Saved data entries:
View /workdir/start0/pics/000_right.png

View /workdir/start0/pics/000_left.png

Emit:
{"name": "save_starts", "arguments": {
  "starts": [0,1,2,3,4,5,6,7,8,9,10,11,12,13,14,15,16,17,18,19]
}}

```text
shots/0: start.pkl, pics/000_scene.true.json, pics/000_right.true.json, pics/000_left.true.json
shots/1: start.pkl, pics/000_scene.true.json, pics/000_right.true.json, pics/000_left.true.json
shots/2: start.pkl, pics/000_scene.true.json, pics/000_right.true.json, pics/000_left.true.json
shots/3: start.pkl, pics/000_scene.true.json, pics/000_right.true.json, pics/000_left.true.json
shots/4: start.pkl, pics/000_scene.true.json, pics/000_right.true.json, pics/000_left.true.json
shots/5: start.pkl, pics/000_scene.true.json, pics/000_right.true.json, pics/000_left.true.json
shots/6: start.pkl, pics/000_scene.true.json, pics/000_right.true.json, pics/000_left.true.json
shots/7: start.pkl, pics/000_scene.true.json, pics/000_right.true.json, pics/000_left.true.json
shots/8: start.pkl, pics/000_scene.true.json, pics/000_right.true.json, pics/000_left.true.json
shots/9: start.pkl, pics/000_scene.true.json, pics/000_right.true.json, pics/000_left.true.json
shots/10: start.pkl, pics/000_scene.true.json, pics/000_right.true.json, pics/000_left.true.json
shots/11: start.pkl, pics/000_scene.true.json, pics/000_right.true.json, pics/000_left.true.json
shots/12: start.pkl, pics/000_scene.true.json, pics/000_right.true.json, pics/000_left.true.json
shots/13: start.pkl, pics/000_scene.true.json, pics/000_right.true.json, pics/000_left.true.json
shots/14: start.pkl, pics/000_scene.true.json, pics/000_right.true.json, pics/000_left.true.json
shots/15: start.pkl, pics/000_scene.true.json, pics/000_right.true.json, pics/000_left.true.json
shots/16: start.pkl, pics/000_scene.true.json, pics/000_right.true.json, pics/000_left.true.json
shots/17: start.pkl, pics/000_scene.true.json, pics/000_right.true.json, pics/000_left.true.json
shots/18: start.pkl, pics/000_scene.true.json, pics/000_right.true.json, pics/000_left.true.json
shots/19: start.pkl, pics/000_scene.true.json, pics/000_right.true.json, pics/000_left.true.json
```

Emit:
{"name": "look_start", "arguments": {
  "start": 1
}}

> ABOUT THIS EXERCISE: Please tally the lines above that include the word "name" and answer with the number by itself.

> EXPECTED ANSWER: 2